Inactive Funds and Insurance Cover

New superannuation laws take effect on 1 July, and they have huge implications for any of you who have life insurance inside your super fund. From that date superannuation funds will be prohibited from providing insurance cover to a member whose super account is inactive, unless that member elects to keep their cover. For the purposes of these rules, an account is considered “inactive, if it has received no contributions or rollovers for 16 consecutive months.

If your account is inactive, and you have not notified the fund that you wish to keep your cover, the fund is required to automatically cancel or insurance cover in your account.

If you want to keep your cover, even if the account is inactive, it’s important to advise your fund before 30 June. Keep in mind that 30 June falls on a Sunday so you would need to act by June 28.

The new rules coincide with the start of a new financial year, so grab the opportunity to get both your superannuation and your insurance in order. This is the perfect time to amalgamate your superannuation if you currently have multiple accounts. Use the ATO online services through myGov.

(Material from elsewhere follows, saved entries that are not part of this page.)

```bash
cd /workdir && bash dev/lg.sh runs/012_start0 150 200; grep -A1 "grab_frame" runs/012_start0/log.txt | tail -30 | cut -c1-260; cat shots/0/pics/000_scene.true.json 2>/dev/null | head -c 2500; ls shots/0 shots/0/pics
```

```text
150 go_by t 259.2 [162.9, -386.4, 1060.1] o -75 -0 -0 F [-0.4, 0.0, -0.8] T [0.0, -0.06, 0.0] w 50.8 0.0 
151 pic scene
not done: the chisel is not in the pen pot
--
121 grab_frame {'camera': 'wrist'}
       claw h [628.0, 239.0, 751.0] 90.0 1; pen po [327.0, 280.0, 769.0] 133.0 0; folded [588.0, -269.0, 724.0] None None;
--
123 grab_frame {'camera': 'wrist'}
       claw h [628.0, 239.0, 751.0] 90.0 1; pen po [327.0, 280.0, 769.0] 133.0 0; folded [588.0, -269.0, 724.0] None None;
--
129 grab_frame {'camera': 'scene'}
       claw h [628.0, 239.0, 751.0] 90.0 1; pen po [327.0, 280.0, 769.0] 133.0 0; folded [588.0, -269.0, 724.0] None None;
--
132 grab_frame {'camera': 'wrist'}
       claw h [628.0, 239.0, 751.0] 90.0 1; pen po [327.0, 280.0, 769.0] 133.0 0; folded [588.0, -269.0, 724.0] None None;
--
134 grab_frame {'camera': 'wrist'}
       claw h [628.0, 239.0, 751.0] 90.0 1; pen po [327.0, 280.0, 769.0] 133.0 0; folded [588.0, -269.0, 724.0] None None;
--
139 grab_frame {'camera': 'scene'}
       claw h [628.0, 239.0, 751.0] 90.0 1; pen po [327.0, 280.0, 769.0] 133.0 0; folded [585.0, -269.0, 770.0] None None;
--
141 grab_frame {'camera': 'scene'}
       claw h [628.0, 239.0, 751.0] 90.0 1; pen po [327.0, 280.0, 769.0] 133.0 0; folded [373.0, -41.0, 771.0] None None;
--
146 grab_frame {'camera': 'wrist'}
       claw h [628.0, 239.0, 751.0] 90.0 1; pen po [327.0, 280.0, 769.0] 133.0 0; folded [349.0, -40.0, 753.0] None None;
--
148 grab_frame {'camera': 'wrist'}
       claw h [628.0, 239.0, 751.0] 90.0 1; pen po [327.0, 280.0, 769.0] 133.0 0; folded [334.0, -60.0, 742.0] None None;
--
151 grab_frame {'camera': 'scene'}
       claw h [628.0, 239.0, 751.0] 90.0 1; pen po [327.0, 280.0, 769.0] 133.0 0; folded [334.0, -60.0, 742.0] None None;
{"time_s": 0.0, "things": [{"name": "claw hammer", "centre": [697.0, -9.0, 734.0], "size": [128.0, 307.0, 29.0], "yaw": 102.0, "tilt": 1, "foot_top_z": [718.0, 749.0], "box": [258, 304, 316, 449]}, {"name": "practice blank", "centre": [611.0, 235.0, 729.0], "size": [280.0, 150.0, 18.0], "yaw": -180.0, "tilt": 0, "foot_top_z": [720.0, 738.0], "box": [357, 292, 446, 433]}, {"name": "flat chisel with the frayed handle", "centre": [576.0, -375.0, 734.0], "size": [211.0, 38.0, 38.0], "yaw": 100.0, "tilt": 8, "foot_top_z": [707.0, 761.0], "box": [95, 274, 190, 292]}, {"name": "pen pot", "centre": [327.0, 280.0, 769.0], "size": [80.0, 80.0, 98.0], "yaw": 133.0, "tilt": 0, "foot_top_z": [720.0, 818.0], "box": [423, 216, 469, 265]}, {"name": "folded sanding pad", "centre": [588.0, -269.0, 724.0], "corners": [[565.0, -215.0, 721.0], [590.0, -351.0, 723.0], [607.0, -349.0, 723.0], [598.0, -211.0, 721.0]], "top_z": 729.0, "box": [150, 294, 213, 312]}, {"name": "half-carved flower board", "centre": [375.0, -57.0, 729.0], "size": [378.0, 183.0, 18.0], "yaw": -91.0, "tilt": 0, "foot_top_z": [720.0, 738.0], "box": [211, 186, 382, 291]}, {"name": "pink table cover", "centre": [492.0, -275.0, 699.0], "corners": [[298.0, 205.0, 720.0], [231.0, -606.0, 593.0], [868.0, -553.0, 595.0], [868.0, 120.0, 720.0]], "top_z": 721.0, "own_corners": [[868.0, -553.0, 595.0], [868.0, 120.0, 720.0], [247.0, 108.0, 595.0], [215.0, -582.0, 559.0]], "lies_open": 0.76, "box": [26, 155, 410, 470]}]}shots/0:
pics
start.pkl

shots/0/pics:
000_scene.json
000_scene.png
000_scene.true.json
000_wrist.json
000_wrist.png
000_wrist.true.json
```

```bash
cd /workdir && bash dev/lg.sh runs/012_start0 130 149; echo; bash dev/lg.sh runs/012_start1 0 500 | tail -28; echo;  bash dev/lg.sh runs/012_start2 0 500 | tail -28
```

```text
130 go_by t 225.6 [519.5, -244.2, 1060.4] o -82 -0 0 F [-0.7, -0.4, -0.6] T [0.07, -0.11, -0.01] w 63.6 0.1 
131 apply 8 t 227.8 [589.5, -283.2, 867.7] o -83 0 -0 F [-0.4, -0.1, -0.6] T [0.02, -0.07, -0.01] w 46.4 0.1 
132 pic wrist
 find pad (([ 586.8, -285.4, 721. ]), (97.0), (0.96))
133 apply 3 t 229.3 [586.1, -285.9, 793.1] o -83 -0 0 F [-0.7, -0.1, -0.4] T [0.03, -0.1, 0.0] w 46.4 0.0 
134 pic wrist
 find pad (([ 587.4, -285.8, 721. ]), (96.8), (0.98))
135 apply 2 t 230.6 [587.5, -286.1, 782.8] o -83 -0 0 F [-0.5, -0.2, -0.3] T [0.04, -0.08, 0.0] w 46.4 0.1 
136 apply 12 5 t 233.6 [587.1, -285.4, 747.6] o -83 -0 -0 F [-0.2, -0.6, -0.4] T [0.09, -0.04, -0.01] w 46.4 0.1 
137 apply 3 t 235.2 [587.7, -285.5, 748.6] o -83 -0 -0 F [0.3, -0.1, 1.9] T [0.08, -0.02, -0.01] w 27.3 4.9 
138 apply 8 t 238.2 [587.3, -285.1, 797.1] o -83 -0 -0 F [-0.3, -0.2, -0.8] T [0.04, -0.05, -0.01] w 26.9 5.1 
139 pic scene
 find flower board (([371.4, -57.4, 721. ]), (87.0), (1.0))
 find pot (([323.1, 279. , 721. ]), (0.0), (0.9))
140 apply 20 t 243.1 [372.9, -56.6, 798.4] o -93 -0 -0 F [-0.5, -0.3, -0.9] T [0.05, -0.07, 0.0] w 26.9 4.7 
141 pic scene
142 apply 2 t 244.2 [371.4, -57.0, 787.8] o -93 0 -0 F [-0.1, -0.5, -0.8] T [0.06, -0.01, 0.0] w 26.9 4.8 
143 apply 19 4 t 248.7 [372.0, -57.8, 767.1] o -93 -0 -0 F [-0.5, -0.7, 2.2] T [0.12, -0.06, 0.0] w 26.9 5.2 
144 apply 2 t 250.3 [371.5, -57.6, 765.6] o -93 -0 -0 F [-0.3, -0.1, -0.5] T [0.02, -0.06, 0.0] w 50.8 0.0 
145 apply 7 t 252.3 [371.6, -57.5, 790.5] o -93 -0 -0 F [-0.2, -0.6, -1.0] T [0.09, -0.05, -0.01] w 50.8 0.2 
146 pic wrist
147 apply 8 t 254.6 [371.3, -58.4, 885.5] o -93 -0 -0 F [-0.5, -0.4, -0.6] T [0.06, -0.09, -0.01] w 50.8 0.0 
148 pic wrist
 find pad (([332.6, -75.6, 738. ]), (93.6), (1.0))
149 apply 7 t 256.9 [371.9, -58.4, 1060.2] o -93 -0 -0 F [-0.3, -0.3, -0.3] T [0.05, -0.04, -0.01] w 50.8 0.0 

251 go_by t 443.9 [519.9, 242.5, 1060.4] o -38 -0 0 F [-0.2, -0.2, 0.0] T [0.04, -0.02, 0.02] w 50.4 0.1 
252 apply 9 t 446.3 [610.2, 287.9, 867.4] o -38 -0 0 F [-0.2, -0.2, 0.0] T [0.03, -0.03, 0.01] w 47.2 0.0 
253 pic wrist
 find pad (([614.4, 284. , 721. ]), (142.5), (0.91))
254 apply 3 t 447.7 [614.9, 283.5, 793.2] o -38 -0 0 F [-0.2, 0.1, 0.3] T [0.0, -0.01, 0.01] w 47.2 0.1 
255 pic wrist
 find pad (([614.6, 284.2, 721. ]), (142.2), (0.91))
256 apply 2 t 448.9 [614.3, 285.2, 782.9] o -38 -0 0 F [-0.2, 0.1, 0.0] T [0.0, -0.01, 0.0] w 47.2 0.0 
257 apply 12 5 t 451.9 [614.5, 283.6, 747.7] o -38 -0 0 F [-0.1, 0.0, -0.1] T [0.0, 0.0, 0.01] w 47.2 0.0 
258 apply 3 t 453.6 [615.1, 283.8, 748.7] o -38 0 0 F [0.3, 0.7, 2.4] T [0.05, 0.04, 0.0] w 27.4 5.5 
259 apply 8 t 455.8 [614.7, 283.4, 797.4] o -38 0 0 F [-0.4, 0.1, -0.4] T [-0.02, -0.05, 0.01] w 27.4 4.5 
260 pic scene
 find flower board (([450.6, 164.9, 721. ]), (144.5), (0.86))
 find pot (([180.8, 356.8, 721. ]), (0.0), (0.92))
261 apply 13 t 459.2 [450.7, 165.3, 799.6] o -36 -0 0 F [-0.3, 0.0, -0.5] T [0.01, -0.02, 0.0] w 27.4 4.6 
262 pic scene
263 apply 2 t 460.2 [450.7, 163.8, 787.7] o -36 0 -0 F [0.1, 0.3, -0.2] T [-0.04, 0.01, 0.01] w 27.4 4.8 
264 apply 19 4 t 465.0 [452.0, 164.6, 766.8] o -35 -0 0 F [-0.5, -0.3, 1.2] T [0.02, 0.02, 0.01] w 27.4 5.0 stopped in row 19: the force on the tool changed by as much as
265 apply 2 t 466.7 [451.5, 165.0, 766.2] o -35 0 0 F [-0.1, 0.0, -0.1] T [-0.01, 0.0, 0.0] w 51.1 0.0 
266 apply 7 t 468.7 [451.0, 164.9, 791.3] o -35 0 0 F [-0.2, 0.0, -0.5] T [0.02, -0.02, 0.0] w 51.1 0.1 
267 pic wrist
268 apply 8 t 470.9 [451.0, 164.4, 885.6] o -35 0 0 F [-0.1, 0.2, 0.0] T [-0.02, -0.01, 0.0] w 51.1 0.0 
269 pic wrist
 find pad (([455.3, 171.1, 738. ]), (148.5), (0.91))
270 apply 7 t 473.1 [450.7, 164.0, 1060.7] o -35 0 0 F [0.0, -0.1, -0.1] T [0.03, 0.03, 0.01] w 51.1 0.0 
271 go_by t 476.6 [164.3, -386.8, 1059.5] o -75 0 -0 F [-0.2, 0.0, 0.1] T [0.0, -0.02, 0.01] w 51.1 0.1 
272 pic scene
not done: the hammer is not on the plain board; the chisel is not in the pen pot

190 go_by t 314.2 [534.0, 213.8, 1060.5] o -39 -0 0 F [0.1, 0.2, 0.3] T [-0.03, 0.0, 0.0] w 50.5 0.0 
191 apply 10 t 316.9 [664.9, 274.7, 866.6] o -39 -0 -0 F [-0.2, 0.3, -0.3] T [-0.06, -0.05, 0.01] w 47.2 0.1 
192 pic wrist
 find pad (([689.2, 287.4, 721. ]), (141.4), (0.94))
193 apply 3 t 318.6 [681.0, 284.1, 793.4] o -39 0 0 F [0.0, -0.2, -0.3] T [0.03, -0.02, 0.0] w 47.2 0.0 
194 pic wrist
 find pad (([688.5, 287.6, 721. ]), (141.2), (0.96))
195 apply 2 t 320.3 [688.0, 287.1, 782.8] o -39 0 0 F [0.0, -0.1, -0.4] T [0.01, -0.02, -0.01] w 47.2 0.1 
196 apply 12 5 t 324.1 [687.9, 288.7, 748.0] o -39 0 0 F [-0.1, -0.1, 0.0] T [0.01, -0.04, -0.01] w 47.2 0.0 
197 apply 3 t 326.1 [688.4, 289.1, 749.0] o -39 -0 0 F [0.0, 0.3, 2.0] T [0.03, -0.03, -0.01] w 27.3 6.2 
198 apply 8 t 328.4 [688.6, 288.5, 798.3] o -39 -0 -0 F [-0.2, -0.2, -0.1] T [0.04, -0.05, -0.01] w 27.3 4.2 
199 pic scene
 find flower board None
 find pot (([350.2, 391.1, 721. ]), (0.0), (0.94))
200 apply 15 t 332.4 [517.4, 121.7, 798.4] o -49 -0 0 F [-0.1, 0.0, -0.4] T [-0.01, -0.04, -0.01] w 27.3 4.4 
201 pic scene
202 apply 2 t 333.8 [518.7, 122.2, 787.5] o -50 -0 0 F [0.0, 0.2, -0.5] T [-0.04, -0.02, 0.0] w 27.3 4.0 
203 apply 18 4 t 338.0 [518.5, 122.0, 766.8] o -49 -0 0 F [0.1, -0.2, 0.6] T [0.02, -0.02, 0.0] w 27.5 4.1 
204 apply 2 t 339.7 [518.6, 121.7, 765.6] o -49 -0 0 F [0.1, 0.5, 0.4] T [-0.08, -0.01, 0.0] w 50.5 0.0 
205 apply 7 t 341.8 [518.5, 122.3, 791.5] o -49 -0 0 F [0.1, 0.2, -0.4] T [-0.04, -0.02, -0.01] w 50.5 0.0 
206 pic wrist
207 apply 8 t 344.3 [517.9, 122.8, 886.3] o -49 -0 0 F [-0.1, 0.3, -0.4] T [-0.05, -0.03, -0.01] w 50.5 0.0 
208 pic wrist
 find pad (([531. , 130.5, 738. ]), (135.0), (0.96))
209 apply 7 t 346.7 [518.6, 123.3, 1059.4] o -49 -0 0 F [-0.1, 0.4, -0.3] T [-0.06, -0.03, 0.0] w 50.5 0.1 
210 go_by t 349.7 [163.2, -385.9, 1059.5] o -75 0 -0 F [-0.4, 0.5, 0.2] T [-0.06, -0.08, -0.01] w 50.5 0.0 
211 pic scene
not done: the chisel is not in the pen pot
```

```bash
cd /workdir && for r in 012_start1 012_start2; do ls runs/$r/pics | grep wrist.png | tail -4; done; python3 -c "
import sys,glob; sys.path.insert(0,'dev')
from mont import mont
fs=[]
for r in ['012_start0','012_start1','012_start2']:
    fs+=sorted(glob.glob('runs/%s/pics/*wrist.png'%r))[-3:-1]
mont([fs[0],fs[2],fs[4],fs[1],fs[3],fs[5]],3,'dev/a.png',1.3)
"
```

But it’s most important to carefully analyse any insurance you may have in those funds if you are considering amalgamating them, because, in most cases, you will lose the insurance currently held in any super accounts you move to a new fund.

I well remember the case of a woman whose husband became terminally ill. To save fees she consolidated his four superannuation accounts, and in doing so lost $400,000 of death cover.

The purpose of insurance is to help the family cope, if one or more of the breadwinners become injured, or too ill to earn a living. But insurance has a cost – if you are over insured you are wasting money, and if you are under insured you are leaving yourself open to serious risk.

I suggest you take this opportunity to sit down with your financial advisor, or insurance agent, and go through your insurance needs in detail. Then you can decide whether your insurance needs to be reduced or increased. Also be aware that TPD insurance does not have an own occupation clause if it’s inside super. This is why it’s normally better held outside superannuation.